The Fire Tracker turns raw satellite fire detections into a three-tier spatial intelligence system. At the country level it answers where is fire anomalous right now? At the hex level it answers where exactly within that country? And at the individual detection level it answers what is physically there?

The platform compares current Fire Radiative Power against a 30-day rolling baseline and expresses the difference as a z-score — so a region that always burns (like the Amazon or Central Africa) only shows as anomalous when it burns significantly more than its own normal. A country at +3σ is not just on fire — it is on fire in a way that is statistically unusual for that country.

🛰 Data Source

NASA FIRMS VIIRS (Visible Infrared Imaging Radiometer Suite) — a polar-orbiting satellite sensor that detects thermal anomalies at 375m resolution. The Fire-Watcher background worker fetches new detections every 30 minutes and stores them in SQLite with three attached values per detection point: confidence level (High / Nominal / Low), Fire Radiative Power (FRP) in megawatts, and a day/night flag based on the satellite overpass time.
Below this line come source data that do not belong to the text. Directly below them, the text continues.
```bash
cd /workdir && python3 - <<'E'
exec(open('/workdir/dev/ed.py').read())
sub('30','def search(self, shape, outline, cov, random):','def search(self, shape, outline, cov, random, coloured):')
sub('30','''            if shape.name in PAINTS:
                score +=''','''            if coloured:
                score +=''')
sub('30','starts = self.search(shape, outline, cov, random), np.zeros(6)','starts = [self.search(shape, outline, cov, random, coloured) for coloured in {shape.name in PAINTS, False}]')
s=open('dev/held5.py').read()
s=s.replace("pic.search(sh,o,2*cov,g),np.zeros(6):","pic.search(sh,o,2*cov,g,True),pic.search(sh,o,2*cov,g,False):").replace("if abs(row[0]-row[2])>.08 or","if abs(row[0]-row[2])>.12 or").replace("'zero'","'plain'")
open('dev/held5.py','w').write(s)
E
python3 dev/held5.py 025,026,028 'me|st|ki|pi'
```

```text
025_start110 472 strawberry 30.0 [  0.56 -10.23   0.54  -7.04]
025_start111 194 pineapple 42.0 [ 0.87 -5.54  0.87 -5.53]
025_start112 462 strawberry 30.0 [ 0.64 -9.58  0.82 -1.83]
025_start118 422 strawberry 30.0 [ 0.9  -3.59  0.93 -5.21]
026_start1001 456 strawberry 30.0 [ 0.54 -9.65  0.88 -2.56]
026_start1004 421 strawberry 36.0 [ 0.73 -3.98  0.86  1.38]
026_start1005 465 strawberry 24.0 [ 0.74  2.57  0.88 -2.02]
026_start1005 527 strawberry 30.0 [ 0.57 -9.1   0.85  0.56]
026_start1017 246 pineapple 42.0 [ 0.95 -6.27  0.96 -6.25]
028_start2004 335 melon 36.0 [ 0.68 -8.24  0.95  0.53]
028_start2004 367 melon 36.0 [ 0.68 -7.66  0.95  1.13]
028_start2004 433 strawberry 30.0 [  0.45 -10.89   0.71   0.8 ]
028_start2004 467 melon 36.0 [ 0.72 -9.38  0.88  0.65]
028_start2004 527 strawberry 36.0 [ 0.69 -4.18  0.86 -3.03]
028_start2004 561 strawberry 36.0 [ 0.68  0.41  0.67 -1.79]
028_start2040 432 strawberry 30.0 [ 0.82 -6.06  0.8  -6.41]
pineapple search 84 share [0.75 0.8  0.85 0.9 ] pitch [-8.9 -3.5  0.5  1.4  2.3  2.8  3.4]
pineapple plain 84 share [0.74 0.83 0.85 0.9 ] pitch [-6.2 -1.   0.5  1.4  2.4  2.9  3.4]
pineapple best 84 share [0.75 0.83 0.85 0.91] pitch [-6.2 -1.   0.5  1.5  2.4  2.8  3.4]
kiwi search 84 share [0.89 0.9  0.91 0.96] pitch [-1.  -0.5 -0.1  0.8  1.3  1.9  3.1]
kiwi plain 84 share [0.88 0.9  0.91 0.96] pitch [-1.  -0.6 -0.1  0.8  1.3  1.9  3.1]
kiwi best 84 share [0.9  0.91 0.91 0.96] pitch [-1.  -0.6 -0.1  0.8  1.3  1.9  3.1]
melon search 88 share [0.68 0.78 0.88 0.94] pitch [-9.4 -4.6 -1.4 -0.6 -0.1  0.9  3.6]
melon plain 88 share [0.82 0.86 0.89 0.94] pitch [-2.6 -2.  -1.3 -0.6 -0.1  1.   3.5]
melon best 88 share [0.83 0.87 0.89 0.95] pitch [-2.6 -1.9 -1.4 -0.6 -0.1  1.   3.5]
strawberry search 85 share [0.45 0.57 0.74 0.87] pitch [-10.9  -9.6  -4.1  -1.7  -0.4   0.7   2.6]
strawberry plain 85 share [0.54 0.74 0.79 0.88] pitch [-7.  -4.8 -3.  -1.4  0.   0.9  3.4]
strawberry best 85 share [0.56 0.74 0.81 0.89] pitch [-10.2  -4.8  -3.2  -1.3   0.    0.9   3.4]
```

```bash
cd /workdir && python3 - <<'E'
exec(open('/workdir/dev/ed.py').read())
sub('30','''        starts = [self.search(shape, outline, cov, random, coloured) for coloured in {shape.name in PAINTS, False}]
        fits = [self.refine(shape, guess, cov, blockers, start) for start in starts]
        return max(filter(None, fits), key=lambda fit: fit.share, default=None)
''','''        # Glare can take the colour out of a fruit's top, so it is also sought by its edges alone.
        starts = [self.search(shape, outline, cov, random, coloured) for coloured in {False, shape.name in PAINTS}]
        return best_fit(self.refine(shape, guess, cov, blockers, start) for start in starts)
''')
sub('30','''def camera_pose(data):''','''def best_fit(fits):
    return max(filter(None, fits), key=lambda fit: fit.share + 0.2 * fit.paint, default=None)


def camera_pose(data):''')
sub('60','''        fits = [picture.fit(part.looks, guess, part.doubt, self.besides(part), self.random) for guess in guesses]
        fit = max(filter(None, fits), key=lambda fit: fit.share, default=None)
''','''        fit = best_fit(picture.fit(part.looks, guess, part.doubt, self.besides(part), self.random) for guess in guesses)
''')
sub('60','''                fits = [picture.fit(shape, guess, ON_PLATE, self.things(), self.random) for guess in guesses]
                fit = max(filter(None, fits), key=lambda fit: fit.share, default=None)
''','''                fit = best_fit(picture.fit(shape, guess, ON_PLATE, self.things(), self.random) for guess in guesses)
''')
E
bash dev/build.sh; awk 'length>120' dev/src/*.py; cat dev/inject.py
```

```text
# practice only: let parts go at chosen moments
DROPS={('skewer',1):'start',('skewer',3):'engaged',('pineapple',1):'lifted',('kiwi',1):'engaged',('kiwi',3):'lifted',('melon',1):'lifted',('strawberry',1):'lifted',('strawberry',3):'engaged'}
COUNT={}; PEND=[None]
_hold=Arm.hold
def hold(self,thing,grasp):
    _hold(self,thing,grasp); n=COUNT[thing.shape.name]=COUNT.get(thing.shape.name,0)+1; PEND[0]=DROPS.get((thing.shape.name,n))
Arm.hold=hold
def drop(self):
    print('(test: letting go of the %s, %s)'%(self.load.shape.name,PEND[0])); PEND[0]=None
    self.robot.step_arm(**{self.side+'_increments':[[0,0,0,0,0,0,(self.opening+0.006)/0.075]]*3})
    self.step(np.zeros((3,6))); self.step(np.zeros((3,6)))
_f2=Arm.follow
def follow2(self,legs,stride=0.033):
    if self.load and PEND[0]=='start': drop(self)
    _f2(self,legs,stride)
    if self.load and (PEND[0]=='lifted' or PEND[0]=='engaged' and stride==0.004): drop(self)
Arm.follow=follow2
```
FRP (Fire Radiative Power) measures the rate of energy release from a fire in megawatts. A large industrial flare or a dense wildfire cluster can push FRP into the hundreds or thousands of megawatts. Iraq recently showed 2.1 GW total FRP across 450 detection points — the country drill lets you see exactly where those 450 points are concentrated.

🗺 Reading the Map

Choropleth mode — country z-score:

Dark blue: significantly below normal (≤ −2σ)
Muted: near normal (−1σ to +1σ)
Yellow: mildly elevated (+1σ to +2σ)
Amber: elevated (+2σ to +3σ)
Red: critical (≥ +3σ)

Hex mode — raw FRP per cell:

The legend changes automatically when hex mode activates. Colour now reflects the total Fire Radiative Power aggregated within each H3 cell — dark cells have low FRP, bright orange/red cells have high FRP concentration. Z-score context is no longer shown; you are looking at raw intensity, not deviation from baseline.

🎛 Controls

ControlWhat it does
24H / 7D / 30DChanges the look-back window for detection aggregation and baseline comparison. 24H shows only recent detections; 30D gives the broadest view.
HIGH / NOM / LOW / ALLConfidence filter — High = high-confidence satellite detection, Nominal = probable, Low = possible. ALL includes every detection point.
🔥 HEX MODE badgeAppears in the map header automatically when you zoom past the hex threshold. Confirms the legend and click behaviour have switched.

🌍 Country Drill

Click any country on the choropleth to open the country drill. This is not a stat panel — it is a spatial heat density render of every individual VIIRS detection point plotted within that country's boundary on a dark field. Detection points glow with intensity proportional to their FRP value. The country border is drawn as a single amber outline so every cluster reads with full spatial clarity.

This means you are not just told "Iraq has elevated fire activity" — you can see that the northern cluster is near Kirkuk, the southern bright spot is at the Basra coast, and the scatter of mid-country points maps to the agricultural belt between them.

The stats panel alongside the render shows: total detections, total FRP in gigawatts, mean FRP per detection point, high/nominal confidence count, 30-day baseline average FRP, baseline standard deviation, and the anomaly z-score. All four numbers together tell you whether you are looking at many small fires, a few intense ones, or something statistically unusual regardless of how it looks.

1

Open

Click any country on the choropleth. The drill opens immediately with the detection render and stats panel.

2

Read the render

Bright concentrated clusters indicate high-FRP areas. Sparse scatter indicates lower-intensity distributed activity. The country outline is the reference frame.

3

Read the stats

Total FRP in GW gives scale. Mean FRP/point separates a few intense fires from many small ones. Z-score tells you if this is normal for this country.

4

Time window

Use 24H / 7D / 30D to shift what detections are rendered. 24H shows the most recent overpass data; 30D shows accumulated context.

5

Exit

Click ← Back to Map or press Escape.

Hex Mode — Two Resolutions

Zooming past the first threshold (approximately map zoom level 5) switches from the country choropleth to an H3 res-5 hex grid — large cells covering roughly country-subdivision scale. Zoom further to res-7 for smaller sub-hexes covering a city-scale area. Both levels show aggregated FRP for all detections within that cell. The dual-slot rendering system cross-fades between resolutions as you zoom so the transition is seamless. The legend updates automatically at each level.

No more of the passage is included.